Winter’s here, and so is my usual struggle with darkness and cold. That means having to make big changes to how I keep fit and how I train for next season’s races.

The bottom line is that I really dislike running outdoors in the winter. I can do it, no question. Years ago, when I lived in Sudbury, Ontario, I ran outside every day in temperatures that went down to -40C (-40F) for days on end. To be fair, Sudbury winters usually meant bright sunshine and clean snow – and I was a lot younger then. More recently, I’ve run all through the winter here in Mississauga, where it’s more likely to be just damp and messy.

Just because I can do it doesn’t mean I have to like it.

Running to me means freedom. I don’t feel free when I’m encased in layers of clothing, bracing myself against biting winds, and anxious about icy sidewalks and roadways. I crave sunlight and heat, not darkness and cold. Winter to me is like being buried alive. Winter to me is about entropy, about dying. I look forward to spring, and I long for summer.

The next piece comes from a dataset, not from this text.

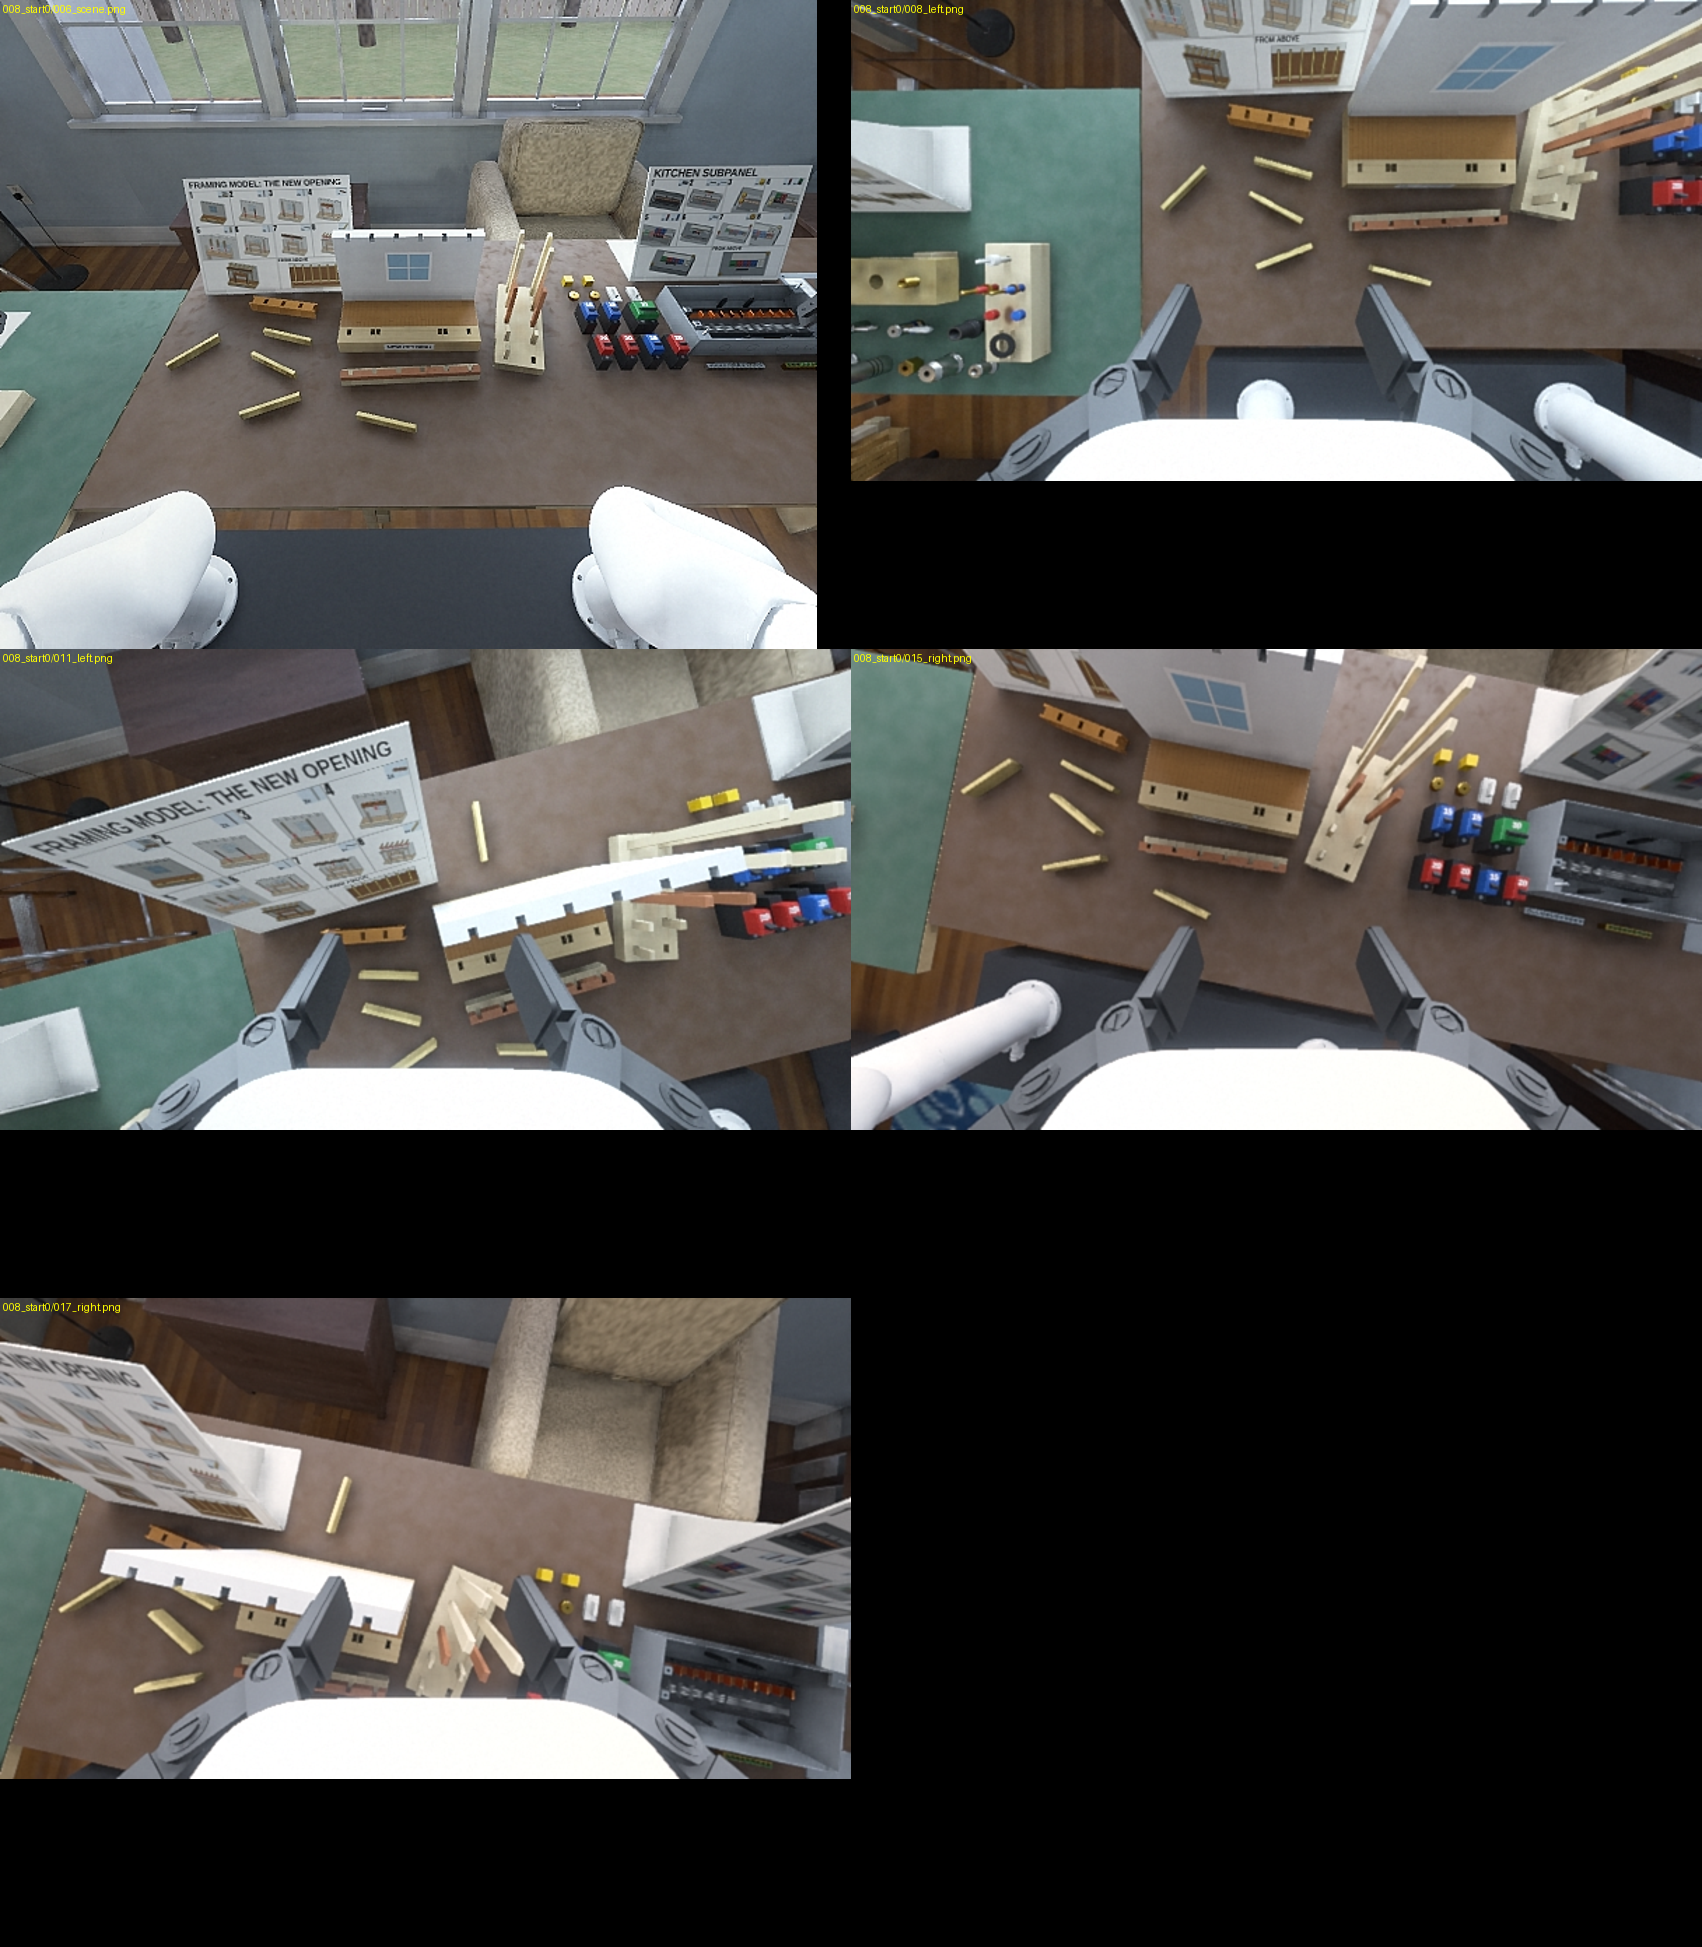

It’s said that our toughest enemies are our greatest teachers. I have a tough time learning from winter, because it scares me. But I’m doing it.

I know that next Tuesday, December 21, is the winter solstice, the very midpoint of winter. It’ll be the shortest day and longest night of the year – and the next day will have more daylight. So will the next day. And the next. Spring will be on its way.

I’ve adapted my training to deal with the dark, cold mornings when I don’t want to run outside. I run on the treadmill. I do more strength training. I do water running. I save my outdoor runs for Sundays, when I can wait until the sun has come up and temperatures may be a little milder.

In 2007, I broke the back of winter by spending the first week of February at Punta Cana in the Dominican Republic. I spent each morning lying on the beach, like a lizard on a rock, and in the afternoons I walked the length of the 36K long beach. (If I do it again – which I plan to – I’ll substitute running for walking.) When my week on the beach was over, I came back to Canada feeling that winter’s end was truly in sight.

Basically, though, I simply hunker down and try not to whine too much. It’s not easy, as you can tell, but I try.



  1. I thought I would try to be a tough guy and tackle the snow on a regular basis, but it’s hard. I’m glad that you’re whining a little… it make me feel better about being a wimp. 🙂

  2. Hope this winter is not too tough on you. As much as I like playing in the snow, I don’t really miss living in northern latitudes, and that’s where I lived for most of my life. It wasn’t even the cold, it was lack of light during the day.
    Your winter survival plan looks good even the water running part (I really don’t like water running).

    1. I agree, Ewa. It’s the lack of light which is toughest. That’s why solstice and solstice celebrations, where there’s some recognition of light in the darkness, are becoming more important to me.

      I think I might light a candle or two on December 21!